I can handle differences of opinion, I am not a prisoner of the left or the right. I can navigate between the arguments.

But I was having trouble coming to terms with the loss of compassion I was seeing across the new political spectrum, the darkness, the focus on the dark side, the divisiveness, assaults on strong women,  and verbal cruelty. The lack of compassion or humanity.

Compassion is central for me in a political leader, and that was causing my weightiness.I have always seen this as a compassionate country.

I felt some of that compassion and humanity from last night, and I accept it and give it the benefit of the doubt.

It didn’t appear staged or contrived to me, and if it is, that will quickly become apparent. Power can corrupt, but it can also be sobering and humbling.

For the sake of lightness, I hope his phone is taken away and melted down, and he listens rather than tweets. Everyone will still pay attention. In my mind, you can’t be a leader and an angry adolescent at the same time.

For the first time last night, I felt he was aware of me and of people like me, and at least nodded to our existence and sensitivities. We live here too.

The President has some interesting ideas that deserve discussion and consideration, not all this name-calling and childishness and drama. Perhaps that will happen now, he isn’t going anywhere soon. Leaders ought not to frighten and divide people, but work instead to find common purpose and ground, and unite them.

Last night, he showed at least an awareness of that obligation. My friends who supported him claimed they always saw this humanity in him, he just applied it narrowly and in an angry way. But they always argued it was there. Last night, I saw some of it.

For almost a year, every day seem to bring a new cruelty, or outrage or distortion or lie, and that is a choice, a philosophy of life, the Mother of weightiness.

I hope to remain lighter, but equally committed to my values.

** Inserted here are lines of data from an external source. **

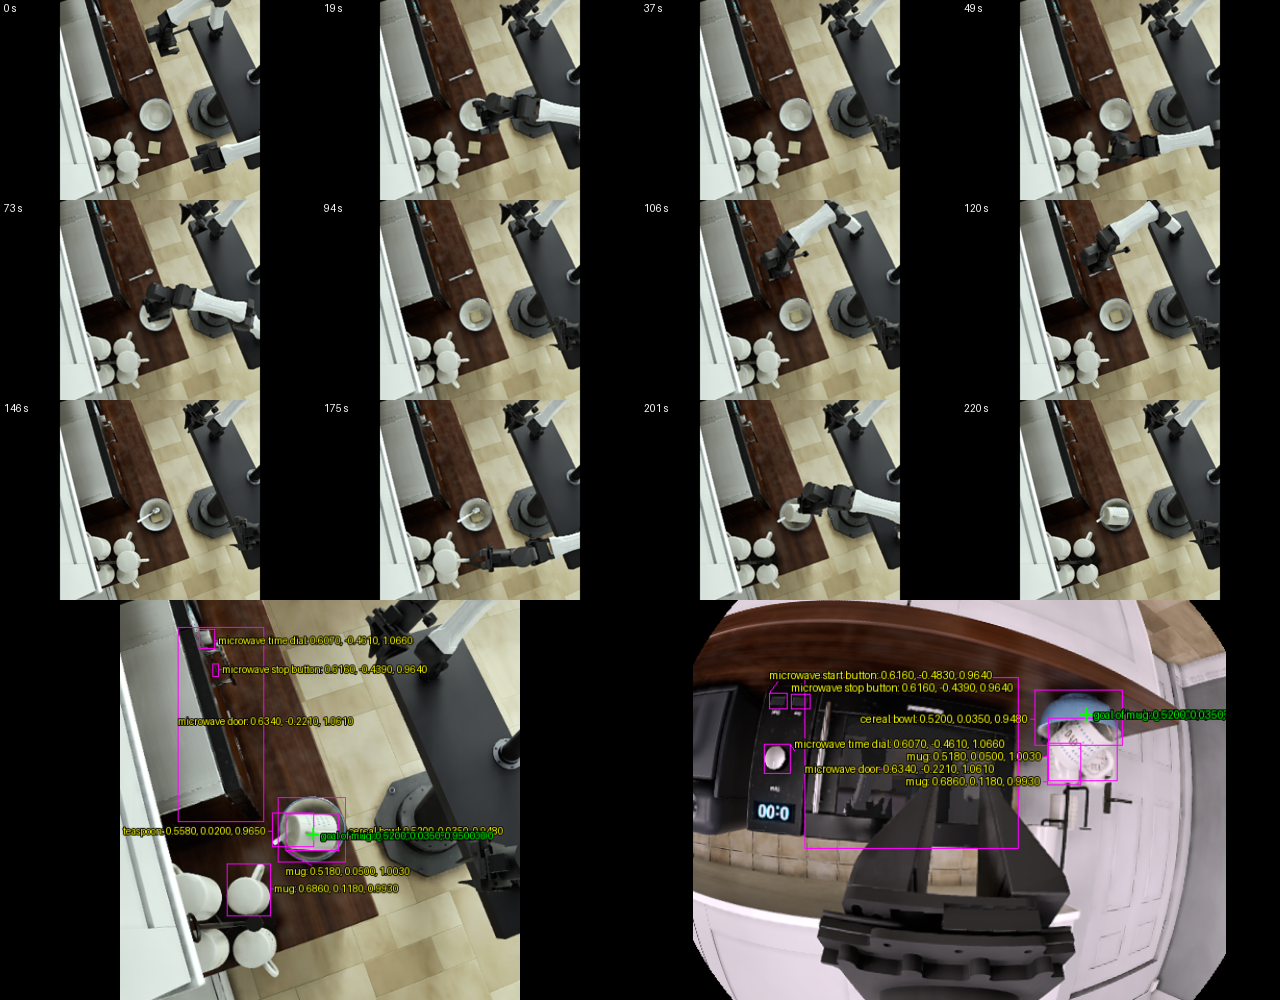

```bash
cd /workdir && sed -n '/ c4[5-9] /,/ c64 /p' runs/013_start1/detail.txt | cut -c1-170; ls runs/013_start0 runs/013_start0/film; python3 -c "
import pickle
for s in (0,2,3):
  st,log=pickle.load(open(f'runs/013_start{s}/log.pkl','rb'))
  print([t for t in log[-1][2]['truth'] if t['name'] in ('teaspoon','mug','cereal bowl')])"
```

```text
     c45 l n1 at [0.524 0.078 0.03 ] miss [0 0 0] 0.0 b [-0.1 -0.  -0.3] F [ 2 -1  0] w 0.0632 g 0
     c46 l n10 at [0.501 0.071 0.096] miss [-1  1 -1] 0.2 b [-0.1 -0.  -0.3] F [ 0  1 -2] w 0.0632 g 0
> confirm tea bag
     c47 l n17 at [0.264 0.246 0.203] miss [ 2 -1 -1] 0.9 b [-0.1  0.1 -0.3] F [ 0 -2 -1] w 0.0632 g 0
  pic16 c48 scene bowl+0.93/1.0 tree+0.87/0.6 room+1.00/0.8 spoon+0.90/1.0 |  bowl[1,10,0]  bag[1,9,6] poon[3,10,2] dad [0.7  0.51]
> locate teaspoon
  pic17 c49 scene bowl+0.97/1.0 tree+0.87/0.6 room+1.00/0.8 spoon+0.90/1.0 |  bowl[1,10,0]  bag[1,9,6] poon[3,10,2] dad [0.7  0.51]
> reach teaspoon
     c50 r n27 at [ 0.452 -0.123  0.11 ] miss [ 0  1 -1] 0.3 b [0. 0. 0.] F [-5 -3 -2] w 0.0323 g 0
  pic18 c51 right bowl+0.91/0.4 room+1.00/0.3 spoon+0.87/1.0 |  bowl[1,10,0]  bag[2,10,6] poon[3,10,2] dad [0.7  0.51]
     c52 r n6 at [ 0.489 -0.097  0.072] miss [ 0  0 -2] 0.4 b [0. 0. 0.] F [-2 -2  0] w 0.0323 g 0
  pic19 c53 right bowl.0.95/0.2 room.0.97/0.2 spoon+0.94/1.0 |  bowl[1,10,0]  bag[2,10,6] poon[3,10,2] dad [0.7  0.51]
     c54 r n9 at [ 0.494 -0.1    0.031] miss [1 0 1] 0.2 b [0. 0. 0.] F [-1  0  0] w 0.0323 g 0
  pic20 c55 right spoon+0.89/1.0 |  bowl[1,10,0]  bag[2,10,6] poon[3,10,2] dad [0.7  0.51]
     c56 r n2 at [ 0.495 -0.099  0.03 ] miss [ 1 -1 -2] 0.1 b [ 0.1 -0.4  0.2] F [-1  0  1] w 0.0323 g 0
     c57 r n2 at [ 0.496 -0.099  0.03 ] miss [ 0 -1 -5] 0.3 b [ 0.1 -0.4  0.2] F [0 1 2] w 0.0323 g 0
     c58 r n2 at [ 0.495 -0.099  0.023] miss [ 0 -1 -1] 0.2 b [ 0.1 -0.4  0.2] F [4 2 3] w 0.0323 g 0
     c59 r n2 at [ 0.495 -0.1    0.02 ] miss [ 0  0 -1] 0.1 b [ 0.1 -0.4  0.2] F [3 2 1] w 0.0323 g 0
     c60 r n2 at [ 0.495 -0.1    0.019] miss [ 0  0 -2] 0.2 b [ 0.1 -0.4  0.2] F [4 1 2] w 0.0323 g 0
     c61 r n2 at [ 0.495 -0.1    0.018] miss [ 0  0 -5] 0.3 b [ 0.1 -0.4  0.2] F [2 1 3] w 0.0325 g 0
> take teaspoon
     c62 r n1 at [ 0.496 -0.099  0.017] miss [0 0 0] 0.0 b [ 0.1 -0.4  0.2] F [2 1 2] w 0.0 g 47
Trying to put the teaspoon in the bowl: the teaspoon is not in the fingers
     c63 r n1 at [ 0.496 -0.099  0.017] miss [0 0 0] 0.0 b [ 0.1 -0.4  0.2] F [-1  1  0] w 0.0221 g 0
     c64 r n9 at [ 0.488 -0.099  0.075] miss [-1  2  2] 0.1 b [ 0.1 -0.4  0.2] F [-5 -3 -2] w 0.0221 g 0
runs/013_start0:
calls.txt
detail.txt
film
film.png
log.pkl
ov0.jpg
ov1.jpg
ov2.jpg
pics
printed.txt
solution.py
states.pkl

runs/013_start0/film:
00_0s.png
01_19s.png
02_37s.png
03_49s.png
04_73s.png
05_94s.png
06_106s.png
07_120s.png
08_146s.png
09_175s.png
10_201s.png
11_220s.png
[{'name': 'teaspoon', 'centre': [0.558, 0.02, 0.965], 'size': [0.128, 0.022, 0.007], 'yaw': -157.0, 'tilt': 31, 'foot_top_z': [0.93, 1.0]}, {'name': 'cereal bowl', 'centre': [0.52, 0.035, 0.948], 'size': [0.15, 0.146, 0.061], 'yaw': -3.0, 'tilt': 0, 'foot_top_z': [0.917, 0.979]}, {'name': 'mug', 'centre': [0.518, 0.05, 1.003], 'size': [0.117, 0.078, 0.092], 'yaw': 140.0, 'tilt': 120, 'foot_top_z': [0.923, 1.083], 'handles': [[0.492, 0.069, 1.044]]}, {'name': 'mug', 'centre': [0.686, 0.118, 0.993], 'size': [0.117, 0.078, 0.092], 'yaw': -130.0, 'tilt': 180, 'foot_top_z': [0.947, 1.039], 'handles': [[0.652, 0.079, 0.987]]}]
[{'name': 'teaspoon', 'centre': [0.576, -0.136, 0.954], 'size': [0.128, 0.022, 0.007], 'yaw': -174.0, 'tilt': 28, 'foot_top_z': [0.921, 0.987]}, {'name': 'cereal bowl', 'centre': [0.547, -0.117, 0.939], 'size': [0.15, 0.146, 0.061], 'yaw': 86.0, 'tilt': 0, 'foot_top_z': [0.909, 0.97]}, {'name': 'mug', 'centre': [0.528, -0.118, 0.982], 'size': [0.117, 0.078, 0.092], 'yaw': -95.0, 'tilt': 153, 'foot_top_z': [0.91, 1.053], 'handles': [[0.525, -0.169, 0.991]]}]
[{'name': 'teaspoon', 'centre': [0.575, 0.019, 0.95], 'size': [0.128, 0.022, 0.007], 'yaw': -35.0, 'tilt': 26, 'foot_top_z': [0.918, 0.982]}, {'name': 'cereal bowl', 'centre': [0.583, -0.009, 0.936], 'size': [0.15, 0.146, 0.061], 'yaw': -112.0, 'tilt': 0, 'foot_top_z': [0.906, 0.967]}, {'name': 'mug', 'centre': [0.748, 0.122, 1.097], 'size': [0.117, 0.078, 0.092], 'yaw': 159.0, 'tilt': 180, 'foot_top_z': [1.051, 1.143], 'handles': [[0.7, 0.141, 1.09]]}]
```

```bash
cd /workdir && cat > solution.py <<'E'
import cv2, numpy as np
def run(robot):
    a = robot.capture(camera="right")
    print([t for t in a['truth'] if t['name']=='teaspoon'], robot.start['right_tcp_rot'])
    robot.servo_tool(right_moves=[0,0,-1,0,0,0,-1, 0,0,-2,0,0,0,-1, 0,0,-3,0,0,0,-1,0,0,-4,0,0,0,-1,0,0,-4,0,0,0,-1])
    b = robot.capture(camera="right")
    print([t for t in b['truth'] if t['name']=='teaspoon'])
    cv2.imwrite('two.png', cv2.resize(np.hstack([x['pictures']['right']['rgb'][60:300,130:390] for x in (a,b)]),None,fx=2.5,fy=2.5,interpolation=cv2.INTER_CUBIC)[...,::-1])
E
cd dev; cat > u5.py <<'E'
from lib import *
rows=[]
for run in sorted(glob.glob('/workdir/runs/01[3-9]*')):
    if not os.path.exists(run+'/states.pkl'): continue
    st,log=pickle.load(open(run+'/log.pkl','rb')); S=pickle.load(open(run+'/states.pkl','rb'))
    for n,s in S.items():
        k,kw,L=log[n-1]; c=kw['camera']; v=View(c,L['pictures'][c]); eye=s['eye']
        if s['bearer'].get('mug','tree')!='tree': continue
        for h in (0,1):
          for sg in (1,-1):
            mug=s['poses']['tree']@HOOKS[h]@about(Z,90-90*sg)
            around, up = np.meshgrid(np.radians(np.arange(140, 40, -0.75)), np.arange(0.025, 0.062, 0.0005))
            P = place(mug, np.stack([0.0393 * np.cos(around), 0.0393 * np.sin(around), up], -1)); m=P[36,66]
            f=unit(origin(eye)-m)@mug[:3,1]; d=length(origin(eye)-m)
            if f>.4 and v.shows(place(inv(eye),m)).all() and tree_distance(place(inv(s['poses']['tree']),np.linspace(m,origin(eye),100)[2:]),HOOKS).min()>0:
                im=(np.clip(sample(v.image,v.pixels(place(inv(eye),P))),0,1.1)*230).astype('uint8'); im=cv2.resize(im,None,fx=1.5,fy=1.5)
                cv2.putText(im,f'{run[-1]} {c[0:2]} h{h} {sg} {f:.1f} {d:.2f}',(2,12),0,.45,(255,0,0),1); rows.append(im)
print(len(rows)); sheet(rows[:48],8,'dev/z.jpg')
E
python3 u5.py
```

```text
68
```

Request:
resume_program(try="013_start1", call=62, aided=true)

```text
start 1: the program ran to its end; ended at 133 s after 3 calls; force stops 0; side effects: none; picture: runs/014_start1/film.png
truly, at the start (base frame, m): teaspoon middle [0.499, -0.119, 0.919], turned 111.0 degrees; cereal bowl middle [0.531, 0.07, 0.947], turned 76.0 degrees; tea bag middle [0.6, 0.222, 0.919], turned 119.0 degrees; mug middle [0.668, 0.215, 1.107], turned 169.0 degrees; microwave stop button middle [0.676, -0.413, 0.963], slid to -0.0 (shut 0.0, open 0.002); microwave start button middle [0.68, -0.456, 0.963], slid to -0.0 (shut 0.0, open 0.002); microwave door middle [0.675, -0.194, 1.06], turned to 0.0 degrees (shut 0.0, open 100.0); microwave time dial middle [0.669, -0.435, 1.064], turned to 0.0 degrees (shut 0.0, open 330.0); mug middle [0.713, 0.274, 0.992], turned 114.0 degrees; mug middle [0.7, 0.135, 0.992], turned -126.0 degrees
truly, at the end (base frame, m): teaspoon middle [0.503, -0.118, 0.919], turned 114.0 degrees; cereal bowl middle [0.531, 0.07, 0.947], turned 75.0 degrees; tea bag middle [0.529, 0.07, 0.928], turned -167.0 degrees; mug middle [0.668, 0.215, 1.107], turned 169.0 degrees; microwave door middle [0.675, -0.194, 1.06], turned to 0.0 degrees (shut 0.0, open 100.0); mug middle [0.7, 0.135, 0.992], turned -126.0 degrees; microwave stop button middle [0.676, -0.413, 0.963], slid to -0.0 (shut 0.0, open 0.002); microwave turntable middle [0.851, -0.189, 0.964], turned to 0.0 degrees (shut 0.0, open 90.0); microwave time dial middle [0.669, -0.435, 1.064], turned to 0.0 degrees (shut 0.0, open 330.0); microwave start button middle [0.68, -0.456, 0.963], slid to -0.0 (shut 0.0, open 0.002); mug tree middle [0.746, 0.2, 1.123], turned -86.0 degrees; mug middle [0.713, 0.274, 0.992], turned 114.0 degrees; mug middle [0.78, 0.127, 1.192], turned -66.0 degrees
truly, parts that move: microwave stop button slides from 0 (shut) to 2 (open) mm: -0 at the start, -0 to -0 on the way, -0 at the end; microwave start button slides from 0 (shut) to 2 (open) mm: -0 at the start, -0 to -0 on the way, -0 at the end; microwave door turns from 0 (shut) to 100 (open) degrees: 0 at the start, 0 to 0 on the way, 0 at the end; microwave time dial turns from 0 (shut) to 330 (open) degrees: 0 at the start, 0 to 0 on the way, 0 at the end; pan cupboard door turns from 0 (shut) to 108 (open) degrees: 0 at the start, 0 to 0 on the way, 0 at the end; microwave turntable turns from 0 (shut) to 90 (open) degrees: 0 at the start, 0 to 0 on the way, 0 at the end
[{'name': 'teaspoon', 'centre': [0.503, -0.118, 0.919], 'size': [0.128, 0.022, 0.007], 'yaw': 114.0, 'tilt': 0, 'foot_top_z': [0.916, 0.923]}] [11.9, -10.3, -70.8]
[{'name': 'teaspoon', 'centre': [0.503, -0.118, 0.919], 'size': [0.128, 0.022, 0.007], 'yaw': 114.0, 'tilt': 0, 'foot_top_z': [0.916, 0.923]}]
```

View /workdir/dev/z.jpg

Today, I am taking nothing for granted, I am going forward with my own notions of compassion and politics.

Maria and I are going to Albany to meet with some refugee volunteers and talk about helping with an art show the refugees are planning for the end of the month. Sunday, I hope to meet some refugee families, prepare Welcome Bags for the children, see if I can take my compassion farther and help in more direct ways.

I will do my work, the President will do his. I will respect him and be open to him, I hope he will do the same for me and the many people who hope he succeeds, even if they did not vote for him.

If I do, and he does, then there is hope for all of us, perhaps we can actually began the hard work of compassion and listening, even if we don’t always like what we hear, or get our way. Like he said earlier in the way, we will all have to negotiate, we will all have to give something up in order to do anything good.

Even if we struggle long and hard for what we each believe. Perhaps the time has come to let loose a bit, and lose some of our very weighty gravity.